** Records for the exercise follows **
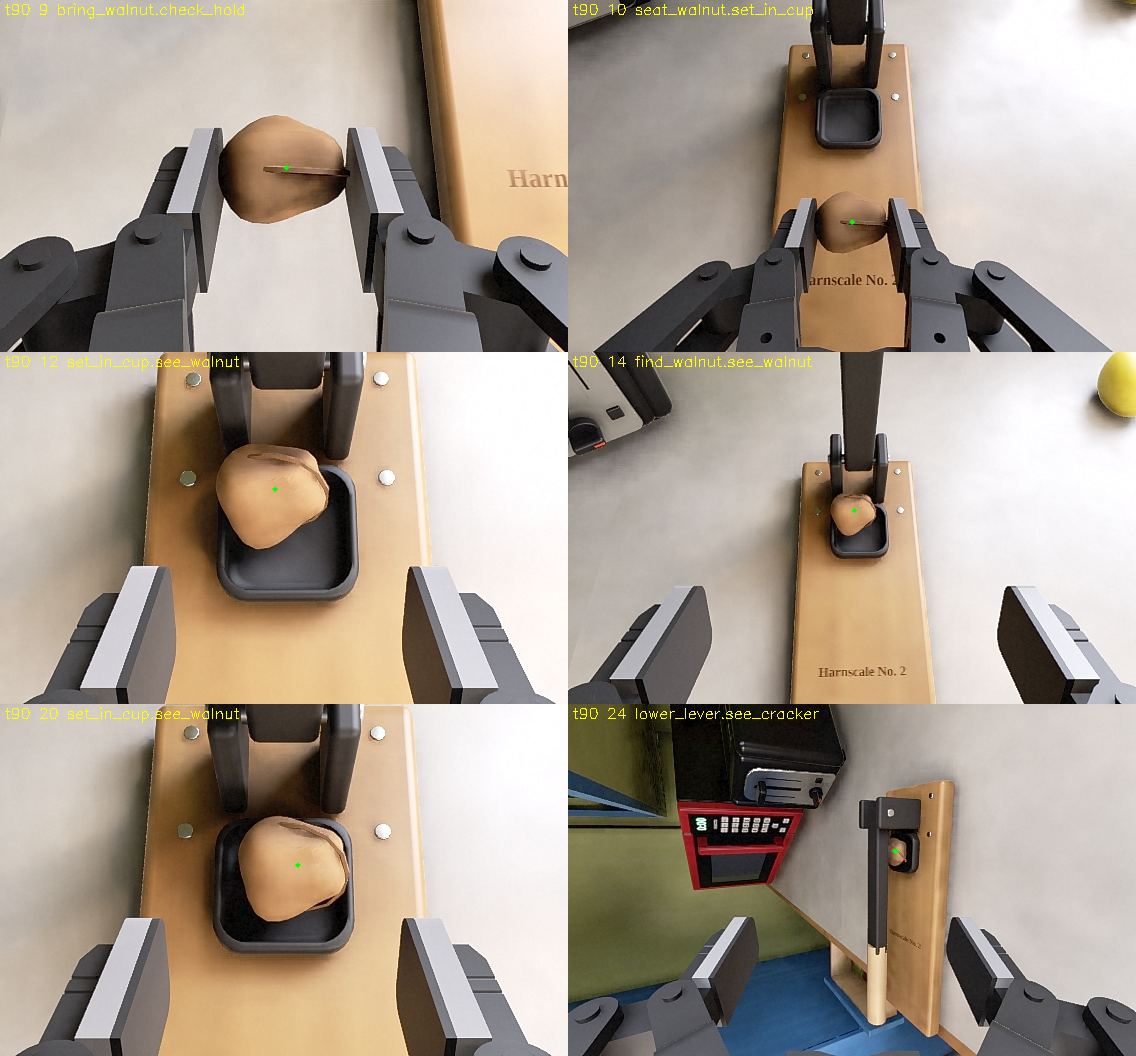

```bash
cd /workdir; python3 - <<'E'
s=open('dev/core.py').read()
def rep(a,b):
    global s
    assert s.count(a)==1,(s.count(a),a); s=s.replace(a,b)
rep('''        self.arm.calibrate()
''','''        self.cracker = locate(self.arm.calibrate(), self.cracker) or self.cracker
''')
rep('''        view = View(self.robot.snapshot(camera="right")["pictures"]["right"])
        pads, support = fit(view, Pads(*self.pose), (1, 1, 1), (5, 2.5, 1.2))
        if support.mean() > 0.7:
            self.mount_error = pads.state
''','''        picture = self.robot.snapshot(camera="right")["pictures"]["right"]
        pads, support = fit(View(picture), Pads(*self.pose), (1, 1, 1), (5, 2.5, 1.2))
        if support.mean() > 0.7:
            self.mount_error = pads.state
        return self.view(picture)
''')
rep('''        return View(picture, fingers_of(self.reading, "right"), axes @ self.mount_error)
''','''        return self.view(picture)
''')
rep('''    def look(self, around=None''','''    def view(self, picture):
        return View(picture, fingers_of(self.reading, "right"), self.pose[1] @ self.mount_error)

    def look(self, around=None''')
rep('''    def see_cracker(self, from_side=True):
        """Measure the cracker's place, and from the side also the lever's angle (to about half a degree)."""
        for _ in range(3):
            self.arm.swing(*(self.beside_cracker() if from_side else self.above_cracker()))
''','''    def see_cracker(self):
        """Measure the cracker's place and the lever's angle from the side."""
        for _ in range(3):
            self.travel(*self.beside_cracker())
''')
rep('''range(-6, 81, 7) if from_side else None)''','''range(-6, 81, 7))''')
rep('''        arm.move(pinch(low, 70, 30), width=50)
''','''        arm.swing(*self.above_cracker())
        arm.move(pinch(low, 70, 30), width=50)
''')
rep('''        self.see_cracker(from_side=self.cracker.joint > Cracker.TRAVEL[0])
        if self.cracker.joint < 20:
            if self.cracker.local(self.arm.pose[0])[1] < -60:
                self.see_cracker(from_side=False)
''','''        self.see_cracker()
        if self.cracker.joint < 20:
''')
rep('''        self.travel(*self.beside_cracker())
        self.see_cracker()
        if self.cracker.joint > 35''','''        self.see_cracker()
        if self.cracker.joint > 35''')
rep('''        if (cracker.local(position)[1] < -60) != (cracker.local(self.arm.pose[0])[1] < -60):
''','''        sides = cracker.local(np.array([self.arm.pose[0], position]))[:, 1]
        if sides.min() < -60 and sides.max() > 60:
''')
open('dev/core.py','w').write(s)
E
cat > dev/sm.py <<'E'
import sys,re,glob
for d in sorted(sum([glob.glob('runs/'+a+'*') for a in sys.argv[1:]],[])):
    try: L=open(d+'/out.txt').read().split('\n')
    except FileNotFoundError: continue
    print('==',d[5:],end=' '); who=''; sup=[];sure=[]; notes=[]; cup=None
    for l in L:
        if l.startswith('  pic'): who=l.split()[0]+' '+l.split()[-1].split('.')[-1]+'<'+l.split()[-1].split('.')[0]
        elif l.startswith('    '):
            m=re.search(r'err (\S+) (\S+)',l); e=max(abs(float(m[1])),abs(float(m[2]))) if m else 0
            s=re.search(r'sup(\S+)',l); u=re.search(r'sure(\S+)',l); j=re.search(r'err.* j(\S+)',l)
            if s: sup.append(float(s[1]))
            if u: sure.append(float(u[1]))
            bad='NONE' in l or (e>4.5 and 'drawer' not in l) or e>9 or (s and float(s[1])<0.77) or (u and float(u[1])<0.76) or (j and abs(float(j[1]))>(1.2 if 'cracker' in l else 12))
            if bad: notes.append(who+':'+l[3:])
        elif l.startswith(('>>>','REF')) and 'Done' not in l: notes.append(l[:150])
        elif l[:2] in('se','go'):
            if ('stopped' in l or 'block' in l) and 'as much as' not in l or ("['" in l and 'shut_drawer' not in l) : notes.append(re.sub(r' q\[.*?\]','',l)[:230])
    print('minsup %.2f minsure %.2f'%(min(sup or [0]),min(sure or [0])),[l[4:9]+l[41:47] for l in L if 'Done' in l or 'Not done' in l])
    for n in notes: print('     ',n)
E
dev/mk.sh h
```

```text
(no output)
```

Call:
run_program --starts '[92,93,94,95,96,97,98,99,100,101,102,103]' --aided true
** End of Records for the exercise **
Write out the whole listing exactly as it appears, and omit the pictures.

```bash
cd /workdir; python3 - <<'E'
s=open('dev/core.py').read()
def rep(a,b):
    global s
    assert s.count(a)==1,(s.count(a),a); s=s.replace(a,b)
rep('''        self.arm.calibrate()
''','''        self.cracker = locate(self.arm.calibrate(), self.cracker) or self.cracker
''')
rep('''        view = View(self.robot.snapshot(camera="right")["pictures"]["right"])
        pads, support = fit(view, Pads(*self.pose), (1, 1, 1), (5, 2.5, 1.2))
        if support.mean() > 0.7:
            self.mount_error = pads.state
''','''        picture = self.robot.snapshot(camera="right")["pictures"]["right"]
        pads, support = fit(View(picture), Pads(*self.pose), (1, 1, 1), (5, 2.5, 1.2))
        if support.mean() > 0.7:
            self.mount_error = pads.state
        return self.view(picture)
''')
rep('''        return View(picture, fingers_of(self.reading, "right"), axes @ self.mount_error)
''','''        return self.view(picture)
''')
rep('''    def look(self, around=None''','''    def view(self, picture):
        return View(picture, fingers_of(self.reading, "right"), self.pose[1] @ self.mount_error)

    def look(self, around=None''')
rep('''    def see_cracker(self, from_side=True):
        """Measure the cracker's place, and from the side also the lever's angle (to about half a degree)."""
        for _ in range(3):
            self.arm.swing(*(self.beside_cracker() if from_side else self.above_cracker()))
''','''    def see_cracker(self):
        """Measure the cracker's place and the lever's angle from the side."""
        for _ in range(3):
            self.travel(*self.beside_cracker())
''')
rep('''range(-6, 81, 7) if from_side else None)''','''range(-6, 81, 7))''')
rep('''        arm.move(pinch(low, 70, 30), width=50)
''','''        arm.swing(*self.above_cracker())
        arm.move(pinch(low, 70, 30), width=50)
''')
rep('''        self.see_cracker(from_side=self.cracker.joint > Cracker.TRAVEL[0])
        if self.cracker.joint < 20:
            if self.cracker.local(self.arm.pose[0])[1] < -60:
                self.see_cracker(from_side=False)
''','''        self.see_cracker()
        if self.cracker.joint < 20:
''')
rep('''        self.travel(*self.beside_cracker())
        self.see_cracker()
        if self.cracker.joint > 35''','''        self.see_cracker()
        if self.cracker.joint > 35''')
rep('''        if (cracker.local(position)[1] < -60) != (cracker.local(self.arm.pose[0])[1] < -60):
''','''        sides = cracker.local(np.array([self.arm.pose[0], position]))[:, 1]
        if sides.min() < -60 and sides.max() > 60:
''')
open('dev/core.py','w').write(s)
E
cat > dev/sm.py <<'E'
import sys,re,glob
for d in sorted(sum([glob.glob('runs/'+a+'*') for a in sys.argv[1:]],[])):
    try: L=open(d+'/out.txt').read().split('\n')
    except FileNotFoundError: continue
    print('==',d[5:],end=' '); who=''; sup=[];sure=[]; notes=[]; cup=None
    for l in L:
        if l.startswith('  pic'): who=l.split()[0]+' '+l.split()[-1].split('.')[-1]+'<'+l.split()[-1].split('.')[0]
        elif l.startswith('    '):
            m=re.search(r'err (\S+) (\S+)',l); e=max(abs(float(m[1])),abs(float(m[2]))) if m else 0
            s=re.search(r'sup(\S+)',l); u=re.search(r'sure(\S+)',l); j=re.search(r'err.* j(\S+)',l)
            if s: sup.append(float(s[1]))
            if u: sure.append(float(u[1]))
            bad='NONE' in l or (e>4.5 and 'drawer' not in l) or e>9 or (s and float(s[1])<0.77) or (u and float(u[1])<0.76) or (j and abs(float(j[1]))>(1.2 if 'cracker' in l else 12))
            if bad: notes.append(who+':'+l[3:])
        elif l.startswith(('>>>','REF')) and 'Done' not in l: notes.append(l[:150])
        elif l[:2] in('se','go'):
            if ('stopped' in l or 'block' in l) and 'as much as' not in l or ("['" in l and 'shut_drawer' not in l) : notes.append(re.sub(r' q\[.*?\]','',l)[:230])
    print('minsup %.2f minsure %.2f'%(min(sup or [0]),min(sure or [0])),[l[4:9]+l[41:47] for l in L if 'Done' in l or 'Not done' in l])
    for n in notes: print('     ',n)
E
dev/mk.sh h
```

```text
(no output)
```

Call:
run_program --starts '[92,93,94,95,96,97,98,99,100,101,102,103]' --aided true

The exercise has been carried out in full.